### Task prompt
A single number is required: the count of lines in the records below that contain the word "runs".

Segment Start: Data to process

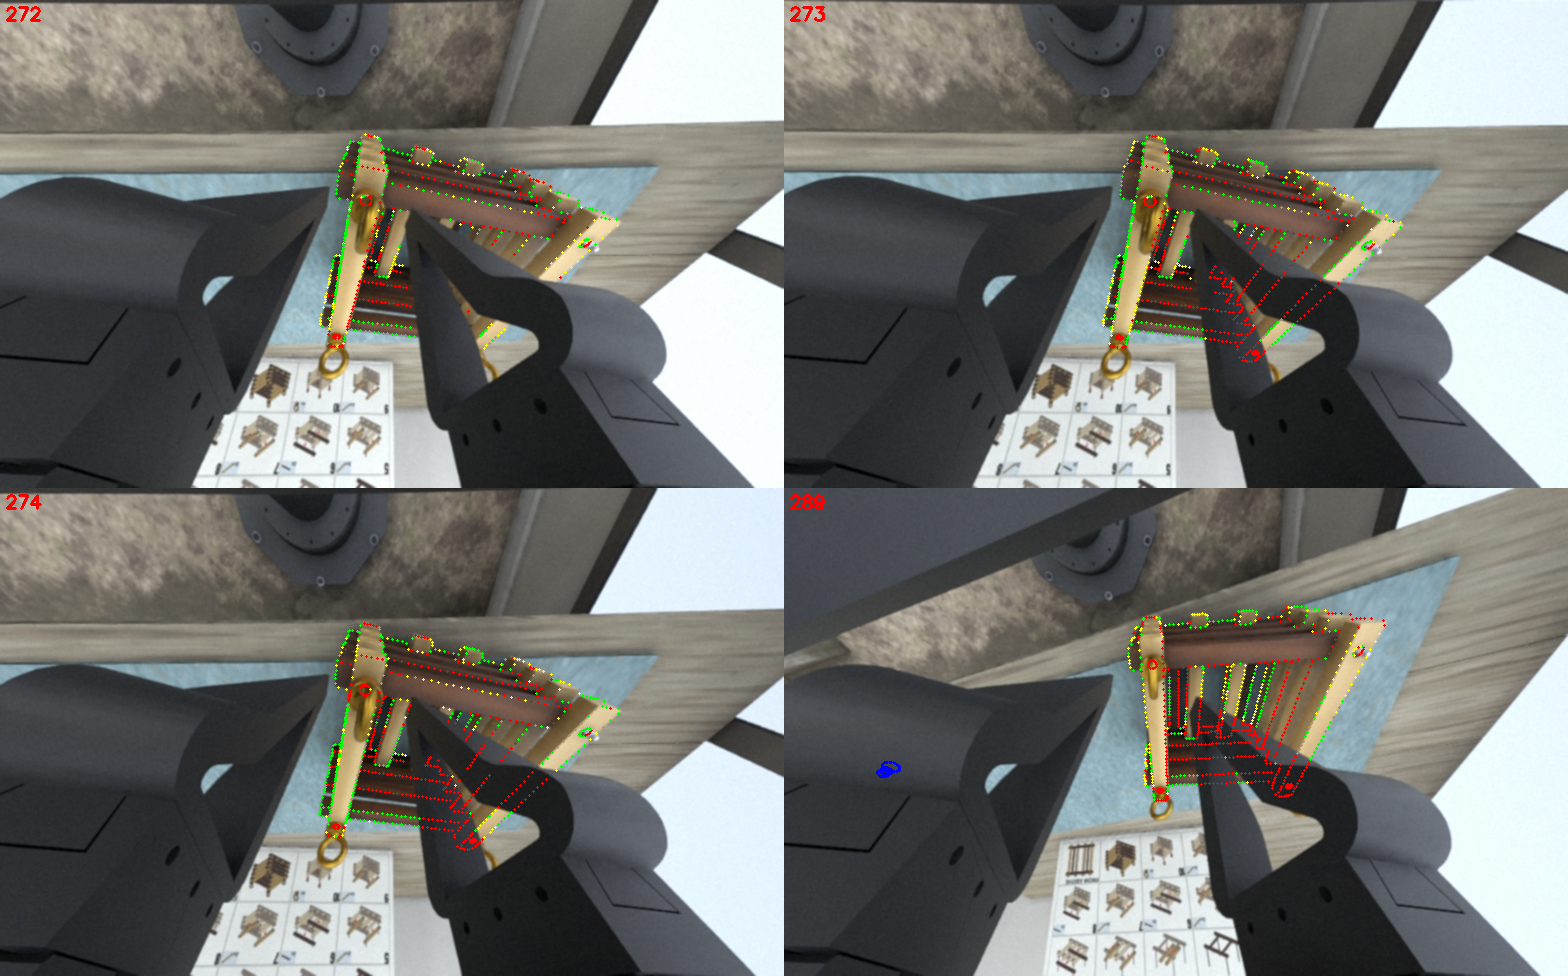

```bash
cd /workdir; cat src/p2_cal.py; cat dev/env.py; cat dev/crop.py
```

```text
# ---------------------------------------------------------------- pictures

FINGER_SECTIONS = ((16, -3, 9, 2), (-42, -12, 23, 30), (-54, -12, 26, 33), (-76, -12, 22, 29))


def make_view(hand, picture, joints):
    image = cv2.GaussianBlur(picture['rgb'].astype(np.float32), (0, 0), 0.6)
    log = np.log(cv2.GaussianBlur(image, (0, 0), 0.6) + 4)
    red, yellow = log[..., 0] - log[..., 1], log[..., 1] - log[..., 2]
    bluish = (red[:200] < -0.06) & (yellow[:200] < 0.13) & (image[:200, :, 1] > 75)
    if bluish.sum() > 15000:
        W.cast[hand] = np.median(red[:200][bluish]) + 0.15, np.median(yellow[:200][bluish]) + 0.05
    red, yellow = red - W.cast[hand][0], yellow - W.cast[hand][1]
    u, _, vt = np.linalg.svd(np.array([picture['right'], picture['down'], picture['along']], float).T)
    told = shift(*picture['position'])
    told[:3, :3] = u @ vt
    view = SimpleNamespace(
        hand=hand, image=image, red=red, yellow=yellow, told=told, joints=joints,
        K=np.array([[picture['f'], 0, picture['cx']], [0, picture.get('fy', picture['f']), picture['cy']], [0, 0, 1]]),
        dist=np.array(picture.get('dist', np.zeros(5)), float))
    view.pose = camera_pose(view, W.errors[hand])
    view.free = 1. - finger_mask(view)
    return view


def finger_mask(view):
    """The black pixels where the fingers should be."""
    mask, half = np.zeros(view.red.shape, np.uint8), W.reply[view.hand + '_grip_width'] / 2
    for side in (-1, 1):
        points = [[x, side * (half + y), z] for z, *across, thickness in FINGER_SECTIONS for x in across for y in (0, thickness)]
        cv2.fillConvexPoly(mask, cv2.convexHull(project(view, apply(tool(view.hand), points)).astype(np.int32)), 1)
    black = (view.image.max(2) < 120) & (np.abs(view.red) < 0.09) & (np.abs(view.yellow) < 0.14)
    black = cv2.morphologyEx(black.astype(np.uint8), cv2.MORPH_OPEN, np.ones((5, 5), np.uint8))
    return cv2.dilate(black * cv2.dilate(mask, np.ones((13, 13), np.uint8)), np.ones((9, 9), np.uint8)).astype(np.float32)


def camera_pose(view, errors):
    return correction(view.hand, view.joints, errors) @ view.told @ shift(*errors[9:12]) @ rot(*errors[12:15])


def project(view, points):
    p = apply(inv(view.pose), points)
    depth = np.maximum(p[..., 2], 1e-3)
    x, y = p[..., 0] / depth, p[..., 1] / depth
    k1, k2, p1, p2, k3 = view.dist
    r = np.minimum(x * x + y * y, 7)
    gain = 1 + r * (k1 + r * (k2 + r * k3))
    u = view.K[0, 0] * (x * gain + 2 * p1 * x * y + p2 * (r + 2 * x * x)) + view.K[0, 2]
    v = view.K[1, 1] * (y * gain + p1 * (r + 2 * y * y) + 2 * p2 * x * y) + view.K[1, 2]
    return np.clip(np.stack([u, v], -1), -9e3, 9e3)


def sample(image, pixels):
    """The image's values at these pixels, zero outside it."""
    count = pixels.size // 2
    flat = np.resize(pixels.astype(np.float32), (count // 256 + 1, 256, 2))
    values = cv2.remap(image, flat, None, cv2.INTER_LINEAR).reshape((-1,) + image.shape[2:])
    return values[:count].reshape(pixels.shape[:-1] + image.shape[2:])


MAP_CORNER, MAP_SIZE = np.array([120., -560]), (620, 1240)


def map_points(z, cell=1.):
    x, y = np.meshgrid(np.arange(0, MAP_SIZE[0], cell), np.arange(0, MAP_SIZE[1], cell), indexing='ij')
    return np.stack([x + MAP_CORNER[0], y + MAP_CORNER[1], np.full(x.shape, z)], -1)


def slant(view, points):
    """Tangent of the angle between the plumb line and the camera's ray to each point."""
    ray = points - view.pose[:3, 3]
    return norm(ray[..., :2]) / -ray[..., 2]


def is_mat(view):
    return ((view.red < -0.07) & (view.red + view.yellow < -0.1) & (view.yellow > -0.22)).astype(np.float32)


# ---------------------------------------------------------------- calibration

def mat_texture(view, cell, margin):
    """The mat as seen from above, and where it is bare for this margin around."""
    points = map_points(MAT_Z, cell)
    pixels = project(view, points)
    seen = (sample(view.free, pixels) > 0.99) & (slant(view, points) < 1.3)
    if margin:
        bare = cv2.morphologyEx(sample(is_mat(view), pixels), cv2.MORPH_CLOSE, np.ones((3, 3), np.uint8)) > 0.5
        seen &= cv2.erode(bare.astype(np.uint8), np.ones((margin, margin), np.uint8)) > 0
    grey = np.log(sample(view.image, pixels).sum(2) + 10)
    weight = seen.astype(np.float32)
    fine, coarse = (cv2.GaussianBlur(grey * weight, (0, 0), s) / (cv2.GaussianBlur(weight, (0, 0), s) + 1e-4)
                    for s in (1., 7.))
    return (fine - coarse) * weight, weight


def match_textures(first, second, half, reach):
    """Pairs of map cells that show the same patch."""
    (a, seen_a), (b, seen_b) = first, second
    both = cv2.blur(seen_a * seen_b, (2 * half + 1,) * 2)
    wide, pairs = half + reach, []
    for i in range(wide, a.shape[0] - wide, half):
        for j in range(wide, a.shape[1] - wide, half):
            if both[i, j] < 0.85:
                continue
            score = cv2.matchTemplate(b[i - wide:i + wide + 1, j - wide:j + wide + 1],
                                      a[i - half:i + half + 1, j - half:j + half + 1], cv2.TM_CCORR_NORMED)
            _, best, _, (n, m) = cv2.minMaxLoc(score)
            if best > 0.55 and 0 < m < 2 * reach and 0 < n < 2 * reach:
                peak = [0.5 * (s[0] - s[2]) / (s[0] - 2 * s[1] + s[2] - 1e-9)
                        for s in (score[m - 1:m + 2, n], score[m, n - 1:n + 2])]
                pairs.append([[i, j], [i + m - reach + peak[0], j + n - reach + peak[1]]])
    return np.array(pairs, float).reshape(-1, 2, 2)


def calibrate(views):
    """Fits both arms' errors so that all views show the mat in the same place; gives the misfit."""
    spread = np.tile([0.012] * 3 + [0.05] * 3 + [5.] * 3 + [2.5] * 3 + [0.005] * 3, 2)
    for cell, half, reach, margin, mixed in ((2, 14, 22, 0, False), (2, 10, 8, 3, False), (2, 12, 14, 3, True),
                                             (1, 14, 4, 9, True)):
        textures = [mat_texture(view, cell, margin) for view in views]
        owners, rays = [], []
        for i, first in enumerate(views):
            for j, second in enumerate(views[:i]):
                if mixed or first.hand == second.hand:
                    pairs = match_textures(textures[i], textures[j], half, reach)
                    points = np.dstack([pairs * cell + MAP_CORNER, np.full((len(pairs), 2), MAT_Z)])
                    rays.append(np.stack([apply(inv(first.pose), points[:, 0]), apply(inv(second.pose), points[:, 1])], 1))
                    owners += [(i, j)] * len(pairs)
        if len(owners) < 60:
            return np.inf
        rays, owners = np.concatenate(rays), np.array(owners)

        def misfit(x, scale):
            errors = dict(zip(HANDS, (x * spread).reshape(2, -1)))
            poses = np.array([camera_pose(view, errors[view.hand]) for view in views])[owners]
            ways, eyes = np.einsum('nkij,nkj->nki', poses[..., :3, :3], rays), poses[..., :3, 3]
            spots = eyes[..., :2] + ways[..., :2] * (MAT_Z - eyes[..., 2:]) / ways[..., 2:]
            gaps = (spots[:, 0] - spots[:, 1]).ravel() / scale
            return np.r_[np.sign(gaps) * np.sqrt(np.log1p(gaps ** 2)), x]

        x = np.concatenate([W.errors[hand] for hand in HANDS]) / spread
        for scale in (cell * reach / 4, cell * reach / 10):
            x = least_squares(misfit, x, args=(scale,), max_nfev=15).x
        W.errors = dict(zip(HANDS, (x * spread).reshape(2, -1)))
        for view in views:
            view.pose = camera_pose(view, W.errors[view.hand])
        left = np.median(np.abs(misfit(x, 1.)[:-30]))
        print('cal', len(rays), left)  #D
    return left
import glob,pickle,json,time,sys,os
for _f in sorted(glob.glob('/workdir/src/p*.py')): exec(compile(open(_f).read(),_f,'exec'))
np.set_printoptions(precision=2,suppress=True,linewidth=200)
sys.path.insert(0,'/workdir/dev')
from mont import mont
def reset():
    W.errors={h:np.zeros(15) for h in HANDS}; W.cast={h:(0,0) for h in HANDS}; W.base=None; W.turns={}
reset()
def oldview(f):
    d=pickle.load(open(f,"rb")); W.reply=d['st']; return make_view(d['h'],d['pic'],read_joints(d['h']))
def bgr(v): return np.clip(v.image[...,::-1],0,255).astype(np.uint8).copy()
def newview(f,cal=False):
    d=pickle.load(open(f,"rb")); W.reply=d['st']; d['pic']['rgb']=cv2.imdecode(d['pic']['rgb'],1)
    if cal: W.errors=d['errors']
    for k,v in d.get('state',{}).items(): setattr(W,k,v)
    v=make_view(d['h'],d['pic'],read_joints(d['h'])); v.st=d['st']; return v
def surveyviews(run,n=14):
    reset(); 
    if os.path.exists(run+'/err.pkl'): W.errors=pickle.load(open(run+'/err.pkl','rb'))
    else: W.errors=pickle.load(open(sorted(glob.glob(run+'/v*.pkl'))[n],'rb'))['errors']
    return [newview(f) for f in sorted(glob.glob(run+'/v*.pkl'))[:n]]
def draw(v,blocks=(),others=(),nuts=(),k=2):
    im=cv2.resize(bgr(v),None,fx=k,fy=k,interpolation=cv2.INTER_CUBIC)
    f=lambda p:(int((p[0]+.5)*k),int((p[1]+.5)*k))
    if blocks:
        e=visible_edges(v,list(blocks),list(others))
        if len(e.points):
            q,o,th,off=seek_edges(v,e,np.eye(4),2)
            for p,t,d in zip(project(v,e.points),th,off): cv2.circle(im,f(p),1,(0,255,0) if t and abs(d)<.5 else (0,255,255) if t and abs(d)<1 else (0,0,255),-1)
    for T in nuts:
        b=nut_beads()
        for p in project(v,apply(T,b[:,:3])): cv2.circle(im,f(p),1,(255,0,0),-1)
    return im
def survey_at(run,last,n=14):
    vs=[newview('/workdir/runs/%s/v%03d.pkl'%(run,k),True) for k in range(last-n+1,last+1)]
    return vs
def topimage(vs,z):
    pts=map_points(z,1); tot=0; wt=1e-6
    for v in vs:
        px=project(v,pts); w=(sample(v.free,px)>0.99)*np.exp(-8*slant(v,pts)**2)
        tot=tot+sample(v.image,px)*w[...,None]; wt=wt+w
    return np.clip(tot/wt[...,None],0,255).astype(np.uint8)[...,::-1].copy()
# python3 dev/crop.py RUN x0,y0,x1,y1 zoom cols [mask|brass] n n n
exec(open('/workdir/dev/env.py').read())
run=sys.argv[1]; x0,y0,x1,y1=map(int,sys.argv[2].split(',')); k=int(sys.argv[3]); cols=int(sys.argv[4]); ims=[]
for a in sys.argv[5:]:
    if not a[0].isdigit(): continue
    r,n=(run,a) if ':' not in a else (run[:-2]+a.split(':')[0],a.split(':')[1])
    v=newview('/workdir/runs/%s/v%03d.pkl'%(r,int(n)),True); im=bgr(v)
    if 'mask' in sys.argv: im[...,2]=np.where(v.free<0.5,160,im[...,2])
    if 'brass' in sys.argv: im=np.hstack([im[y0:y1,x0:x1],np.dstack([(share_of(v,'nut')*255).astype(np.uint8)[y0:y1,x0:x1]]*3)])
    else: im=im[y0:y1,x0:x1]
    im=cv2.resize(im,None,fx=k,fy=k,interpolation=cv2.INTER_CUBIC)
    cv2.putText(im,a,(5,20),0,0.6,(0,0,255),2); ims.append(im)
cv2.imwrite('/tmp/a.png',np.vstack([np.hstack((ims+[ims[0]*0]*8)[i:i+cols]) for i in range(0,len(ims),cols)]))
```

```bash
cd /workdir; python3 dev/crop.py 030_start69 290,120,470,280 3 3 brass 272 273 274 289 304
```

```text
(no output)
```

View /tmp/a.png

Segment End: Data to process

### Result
2